Abbotsford blueberry farmer Boota Poonia shows an APD officer where he found a dead body in his field on May 11, 2016 near the Vedder Canal. (Paul Henderson/ Black Press file)

Abbotsford blueberry farmer Boota Poonia shows an APD officer where he found a dead body in his field on May 11, 2016 near the Vedder Canal. (Paul Henderson/ Black Press file)

Gangster involved in international hit found dead in B.C. blueberry field in 2016

Two years after killing, reporter Kim Bolan unearths saga of local drug dealers recruited to Dubai

  • Jul. 31, 2018 12:00 a.m.

More than two years after a body was found in an Abbotsford blueberry field next to the Vedder Canal, a dramatic story of international murder and revenge has emerged.

On May 11, 2016, farmer Boota Poonia stumbled across what turned out to be a dead body in his blueberry field on No. 2 Road, just a hundred metres from the Vedder Canal.

The shocked man said he initially thought it was someone passed out drunk.

“I said, ‘Hey buddy, get up,'” he told this reporter at the site the next day.

But when Poonia got closer, he immediately realized the man was dead with what appeared to be bullet wounds in his buttocks area and his head.

The farmer said the deceased male had bees or wasps on his face, possibly indicating the body had been there for many hours.

“I was scared,” he said. It was just before 5 p.m. on May 11 when Poonia and his wife came across the body and called police.

Dozens of police arrived at the scene according to another witness who was temporarily living on the property.

An RCMP helicopter landed around 7 p.m. and No. 2 Road was blocked off until 8 p.m. on May 12 as officers investigated.

RCMP divers scour the Vedder Canal two days after an Abbotsford blueberry found a dead body in his field a hundred metres away on May 11, 2016. (Paul Henderson/ Black Press File)

Then on May 13, an RCMP boat was in the Vedder Canal, moored to both sides by a rope, with a diver searching the waters just south of, and then underneath, the Keith Wilson Bridge.

It was unclear if the divers were searching for a weapon, another body or something else. And that was the end of information shared by police into the death, yet so many questions remained unanswered.

The incident also sparked some pushback from reporters as it was yet another example of a then-new RCMP policy of not sharing the identity of homicide victims.

Postmedia reporter Kim Bolan reported at the time that IHIT’s Staff Sgt. Jennifer Pound refused to release the name of a homicide victim, and said “based on direction from our national HQ, we can release the vic name when there is an investigative need to do so.”

But names come out in other ways, and five days after the body was found, members of the victim’s family, overcome with grief arrived at the site where his body was discovered. They asked a woman who lives on the property for the exact row of the blueberry field he was found in.

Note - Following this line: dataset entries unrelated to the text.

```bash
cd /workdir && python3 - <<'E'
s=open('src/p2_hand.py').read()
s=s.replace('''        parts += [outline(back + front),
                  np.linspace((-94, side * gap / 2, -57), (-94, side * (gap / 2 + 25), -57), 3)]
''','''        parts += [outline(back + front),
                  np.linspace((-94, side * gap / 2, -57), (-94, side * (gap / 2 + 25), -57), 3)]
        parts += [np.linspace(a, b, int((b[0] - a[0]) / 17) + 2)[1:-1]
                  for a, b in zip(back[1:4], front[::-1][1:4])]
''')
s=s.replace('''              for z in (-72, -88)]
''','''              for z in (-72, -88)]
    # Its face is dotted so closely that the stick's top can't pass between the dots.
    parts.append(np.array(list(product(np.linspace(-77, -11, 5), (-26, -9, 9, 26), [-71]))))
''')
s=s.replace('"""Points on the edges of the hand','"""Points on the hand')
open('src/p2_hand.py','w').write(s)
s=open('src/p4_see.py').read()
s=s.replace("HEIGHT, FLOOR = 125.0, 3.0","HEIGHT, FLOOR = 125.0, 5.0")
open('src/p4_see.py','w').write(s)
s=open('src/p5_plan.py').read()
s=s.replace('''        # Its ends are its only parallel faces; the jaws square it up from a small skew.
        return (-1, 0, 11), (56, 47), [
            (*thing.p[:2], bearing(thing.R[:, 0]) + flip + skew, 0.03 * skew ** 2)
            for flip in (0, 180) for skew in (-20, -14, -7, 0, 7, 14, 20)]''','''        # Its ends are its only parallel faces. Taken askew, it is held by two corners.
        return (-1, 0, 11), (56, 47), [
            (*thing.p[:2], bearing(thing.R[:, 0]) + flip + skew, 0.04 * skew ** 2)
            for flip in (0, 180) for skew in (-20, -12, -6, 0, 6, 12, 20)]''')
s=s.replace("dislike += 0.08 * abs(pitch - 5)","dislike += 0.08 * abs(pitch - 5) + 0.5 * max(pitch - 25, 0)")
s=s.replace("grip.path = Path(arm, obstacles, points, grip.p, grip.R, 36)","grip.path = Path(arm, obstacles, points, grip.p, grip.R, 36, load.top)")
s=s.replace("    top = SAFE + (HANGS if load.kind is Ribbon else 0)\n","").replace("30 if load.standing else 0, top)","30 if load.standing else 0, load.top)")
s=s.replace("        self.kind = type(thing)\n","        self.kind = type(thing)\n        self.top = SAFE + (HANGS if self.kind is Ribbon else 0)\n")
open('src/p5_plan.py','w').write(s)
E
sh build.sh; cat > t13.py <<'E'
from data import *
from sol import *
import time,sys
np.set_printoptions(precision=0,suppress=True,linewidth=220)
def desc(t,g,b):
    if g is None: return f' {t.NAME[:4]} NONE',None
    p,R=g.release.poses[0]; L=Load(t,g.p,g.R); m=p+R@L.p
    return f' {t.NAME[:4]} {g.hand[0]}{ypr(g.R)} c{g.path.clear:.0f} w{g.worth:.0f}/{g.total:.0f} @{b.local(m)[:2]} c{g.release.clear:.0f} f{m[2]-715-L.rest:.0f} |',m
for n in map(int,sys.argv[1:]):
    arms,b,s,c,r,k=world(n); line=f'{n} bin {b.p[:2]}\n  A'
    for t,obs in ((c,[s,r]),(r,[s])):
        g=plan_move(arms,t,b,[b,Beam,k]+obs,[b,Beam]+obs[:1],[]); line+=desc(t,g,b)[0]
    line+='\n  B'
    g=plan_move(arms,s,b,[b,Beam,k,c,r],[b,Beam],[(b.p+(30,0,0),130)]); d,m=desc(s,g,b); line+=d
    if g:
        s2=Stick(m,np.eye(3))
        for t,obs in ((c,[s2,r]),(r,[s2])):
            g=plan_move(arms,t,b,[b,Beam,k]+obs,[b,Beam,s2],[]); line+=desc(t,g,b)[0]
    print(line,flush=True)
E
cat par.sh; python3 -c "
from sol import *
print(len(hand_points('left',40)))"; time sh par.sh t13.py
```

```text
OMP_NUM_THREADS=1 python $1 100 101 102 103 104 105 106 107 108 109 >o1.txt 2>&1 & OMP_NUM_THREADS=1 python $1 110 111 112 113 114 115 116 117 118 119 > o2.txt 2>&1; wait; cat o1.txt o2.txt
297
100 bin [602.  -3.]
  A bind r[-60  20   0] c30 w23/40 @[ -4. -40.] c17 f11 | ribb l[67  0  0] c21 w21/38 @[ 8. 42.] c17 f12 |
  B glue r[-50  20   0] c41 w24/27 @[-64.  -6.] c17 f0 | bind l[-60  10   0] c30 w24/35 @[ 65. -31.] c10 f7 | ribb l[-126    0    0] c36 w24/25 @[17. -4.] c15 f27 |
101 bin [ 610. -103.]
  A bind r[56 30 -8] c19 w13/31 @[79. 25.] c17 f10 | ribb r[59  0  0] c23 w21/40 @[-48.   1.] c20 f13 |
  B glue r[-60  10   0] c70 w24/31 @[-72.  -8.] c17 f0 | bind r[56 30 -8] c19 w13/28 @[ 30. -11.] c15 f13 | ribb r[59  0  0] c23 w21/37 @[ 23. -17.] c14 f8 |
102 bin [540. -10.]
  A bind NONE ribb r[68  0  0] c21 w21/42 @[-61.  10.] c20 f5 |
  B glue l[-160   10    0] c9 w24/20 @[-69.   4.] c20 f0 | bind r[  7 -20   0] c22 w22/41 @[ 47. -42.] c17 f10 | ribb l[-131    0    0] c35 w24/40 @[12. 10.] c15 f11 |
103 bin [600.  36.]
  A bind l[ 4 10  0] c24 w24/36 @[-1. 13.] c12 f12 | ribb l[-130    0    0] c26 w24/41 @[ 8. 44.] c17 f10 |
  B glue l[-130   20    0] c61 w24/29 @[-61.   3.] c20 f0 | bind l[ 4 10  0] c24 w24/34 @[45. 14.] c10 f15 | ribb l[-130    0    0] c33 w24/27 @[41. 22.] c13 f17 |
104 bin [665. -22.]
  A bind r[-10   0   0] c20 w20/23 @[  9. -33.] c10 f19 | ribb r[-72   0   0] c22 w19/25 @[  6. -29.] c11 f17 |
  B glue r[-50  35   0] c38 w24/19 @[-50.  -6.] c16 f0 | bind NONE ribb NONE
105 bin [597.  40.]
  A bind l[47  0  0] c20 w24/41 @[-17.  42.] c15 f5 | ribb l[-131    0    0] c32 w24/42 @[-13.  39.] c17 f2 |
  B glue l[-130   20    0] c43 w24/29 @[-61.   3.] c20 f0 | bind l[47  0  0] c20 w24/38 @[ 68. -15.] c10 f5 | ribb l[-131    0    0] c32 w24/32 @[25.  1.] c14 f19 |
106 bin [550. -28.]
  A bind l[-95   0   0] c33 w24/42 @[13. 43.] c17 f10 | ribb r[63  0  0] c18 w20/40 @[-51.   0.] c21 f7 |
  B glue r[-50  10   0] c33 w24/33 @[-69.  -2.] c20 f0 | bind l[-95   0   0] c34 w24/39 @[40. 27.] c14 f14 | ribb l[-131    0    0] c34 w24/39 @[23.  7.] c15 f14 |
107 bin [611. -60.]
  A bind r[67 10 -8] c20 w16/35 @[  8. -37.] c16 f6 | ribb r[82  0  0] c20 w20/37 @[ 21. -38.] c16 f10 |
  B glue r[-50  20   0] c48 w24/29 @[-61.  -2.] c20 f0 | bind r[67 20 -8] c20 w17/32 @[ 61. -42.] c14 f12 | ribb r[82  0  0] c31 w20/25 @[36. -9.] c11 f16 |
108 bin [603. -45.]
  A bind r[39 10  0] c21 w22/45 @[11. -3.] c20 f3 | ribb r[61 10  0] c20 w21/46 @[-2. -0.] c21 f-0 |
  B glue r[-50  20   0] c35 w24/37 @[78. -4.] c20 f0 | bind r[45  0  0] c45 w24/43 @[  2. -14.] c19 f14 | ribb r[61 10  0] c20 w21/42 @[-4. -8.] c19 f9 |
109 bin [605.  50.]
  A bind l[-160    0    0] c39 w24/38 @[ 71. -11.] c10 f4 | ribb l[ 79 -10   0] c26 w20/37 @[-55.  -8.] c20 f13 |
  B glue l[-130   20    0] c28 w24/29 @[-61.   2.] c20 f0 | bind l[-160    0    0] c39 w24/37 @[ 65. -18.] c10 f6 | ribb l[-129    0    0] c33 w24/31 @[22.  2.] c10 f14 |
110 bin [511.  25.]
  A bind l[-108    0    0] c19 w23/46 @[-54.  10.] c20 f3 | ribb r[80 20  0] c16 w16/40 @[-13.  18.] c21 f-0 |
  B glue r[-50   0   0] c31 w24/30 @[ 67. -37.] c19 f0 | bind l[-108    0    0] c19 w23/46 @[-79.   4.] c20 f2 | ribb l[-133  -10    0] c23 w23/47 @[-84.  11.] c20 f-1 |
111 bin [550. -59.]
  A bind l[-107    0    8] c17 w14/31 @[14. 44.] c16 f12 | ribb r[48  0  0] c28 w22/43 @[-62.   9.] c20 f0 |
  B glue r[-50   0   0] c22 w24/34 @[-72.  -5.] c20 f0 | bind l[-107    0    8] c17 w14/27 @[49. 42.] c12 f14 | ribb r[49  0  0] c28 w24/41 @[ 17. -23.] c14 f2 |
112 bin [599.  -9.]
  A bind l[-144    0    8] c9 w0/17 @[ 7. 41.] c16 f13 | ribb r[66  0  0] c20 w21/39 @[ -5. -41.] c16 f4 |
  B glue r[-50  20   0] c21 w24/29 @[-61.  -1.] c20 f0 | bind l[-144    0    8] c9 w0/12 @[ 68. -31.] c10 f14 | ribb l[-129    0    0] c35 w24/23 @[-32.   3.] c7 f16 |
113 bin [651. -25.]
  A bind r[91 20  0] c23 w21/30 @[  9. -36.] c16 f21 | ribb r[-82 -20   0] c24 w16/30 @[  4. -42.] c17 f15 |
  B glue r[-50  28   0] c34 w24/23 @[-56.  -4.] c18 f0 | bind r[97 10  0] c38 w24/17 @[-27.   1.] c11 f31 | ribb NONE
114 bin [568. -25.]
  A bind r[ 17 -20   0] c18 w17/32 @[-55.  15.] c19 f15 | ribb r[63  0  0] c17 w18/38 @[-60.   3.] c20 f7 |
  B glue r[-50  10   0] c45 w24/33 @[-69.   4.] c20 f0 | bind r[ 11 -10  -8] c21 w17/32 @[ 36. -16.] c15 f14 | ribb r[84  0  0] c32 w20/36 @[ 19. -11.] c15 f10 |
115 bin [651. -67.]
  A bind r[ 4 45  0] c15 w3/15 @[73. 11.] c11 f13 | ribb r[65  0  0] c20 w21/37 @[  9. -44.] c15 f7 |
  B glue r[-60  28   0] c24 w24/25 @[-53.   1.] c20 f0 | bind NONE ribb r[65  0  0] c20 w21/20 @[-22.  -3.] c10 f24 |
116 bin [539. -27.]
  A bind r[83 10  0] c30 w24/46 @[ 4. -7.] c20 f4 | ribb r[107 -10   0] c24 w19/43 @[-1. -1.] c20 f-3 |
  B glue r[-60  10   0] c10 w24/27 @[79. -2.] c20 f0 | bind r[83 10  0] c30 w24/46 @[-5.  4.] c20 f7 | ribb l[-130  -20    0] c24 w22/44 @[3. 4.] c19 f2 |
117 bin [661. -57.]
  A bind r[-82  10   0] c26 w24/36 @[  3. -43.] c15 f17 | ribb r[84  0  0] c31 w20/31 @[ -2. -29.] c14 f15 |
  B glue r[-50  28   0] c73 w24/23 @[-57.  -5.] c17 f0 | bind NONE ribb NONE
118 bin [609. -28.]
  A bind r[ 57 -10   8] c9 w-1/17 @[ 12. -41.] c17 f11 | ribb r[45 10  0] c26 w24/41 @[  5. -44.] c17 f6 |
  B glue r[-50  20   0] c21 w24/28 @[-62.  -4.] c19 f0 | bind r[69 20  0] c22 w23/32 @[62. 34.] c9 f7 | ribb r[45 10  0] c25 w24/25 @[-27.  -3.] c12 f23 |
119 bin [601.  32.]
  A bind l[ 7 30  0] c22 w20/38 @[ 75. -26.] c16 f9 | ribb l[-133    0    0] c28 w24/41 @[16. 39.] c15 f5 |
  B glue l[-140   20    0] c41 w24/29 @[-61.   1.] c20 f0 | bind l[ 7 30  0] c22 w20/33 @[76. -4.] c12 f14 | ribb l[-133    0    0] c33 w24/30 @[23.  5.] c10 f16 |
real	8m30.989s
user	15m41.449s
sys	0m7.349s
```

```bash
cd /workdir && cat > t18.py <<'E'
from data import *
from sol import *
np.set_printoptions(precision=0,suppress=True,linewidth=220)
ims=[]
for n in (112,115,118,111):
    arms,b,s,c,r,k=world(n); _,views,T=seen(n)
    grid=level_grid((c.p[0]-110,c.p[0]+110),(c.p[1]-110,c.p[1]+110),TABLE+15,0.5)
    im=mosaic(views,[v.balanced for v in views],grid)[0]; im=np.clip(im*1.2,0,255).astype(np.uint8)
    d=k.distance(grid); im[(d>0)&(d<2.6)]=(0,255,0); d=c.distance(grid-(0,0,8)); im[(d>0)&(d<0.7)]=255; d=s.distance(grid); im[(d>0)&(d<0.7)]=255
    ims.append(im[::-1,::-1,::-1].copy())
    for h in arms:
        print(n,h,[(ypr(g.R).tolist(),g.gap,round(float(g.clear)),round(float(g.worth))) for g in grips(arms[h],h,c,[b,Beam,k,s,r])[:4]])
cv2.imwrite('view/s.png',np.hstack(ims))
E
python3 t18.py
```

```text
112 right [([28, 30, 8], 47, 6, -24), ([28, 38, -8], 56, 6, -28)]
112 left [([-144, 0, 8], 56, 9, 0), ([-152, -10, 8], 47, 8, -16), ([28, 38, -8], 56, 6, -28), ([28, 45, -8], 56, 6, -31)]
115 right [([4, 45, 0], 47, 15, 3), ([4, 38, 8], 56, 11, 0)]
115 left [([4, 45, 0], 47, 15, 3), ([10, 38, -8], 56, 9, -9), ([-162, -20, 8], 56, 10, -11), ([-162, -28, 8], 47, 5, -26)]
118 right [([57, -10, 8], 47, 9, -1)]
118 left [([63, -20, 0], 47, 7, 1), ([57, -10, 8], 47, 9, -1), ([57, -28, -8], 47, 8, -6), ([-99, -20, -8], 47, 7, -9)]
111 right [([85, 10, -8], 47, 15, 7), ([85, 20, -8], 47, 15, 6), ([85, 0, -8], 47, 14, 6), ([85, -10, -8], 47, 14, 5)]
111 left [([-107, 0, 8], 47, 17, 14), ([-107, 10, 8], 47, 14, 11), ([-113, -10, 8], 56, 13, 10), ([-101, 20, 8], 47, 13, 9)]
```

A memorial cross at the site where Orosman Jr. Garcia Arevalo’s body was found by a farmer in a blueberry field on No. 2 Road in Abbotsford on May 11, 2016. (Paul Henderson/ The Progress)

After asking for permission, they placed a cross with flowers, a teddy bear and jewelry on No. 2 Road. The inscription on the cross read: “Orosman Jr. Garcia Arevalo June 21, 1993 -May 10, 2016.”

The cross is still there to this day, faded and surrounded by long grass and weeds.

So who was Garcia?

Little was known at the time, but Bolan recently unearthed a tale of international intrigue and bad decisions by low-level gangsters.

Just seven days before Garcia’s body was found in that blueberry field in the Fraser Valley, Turkish drug trafficker Cetin Koc was gunned down while sitting in his car in a luxurious downtown Dubai neighbourhood.

Through an extensive investigation, Bolan reported on July 28 that the hit men were none other than Orosman Jr. Garcia Arevalo and Harpreet Singh Majhu, both Metro Vancouver residents and members or associates with the Brothers Keepers, a gang aligned with the the now defunct Red Scorpions.

Bolan did not get comment from local police about how the low level gangsters were recruited for an international hit. But her sources did suggest after they came back from Dubai, they didn’t lay low, instead played up their new status as international hit men.

Seven days after the Koc killing, Garcia was killed, and one month after that, Bolan said Majhu’s body was found in a burnt-out vehicle in Agassiz.

That was June 10, 2016, but it was never revealed there was a body in that car fire in Agassiz at the time or since.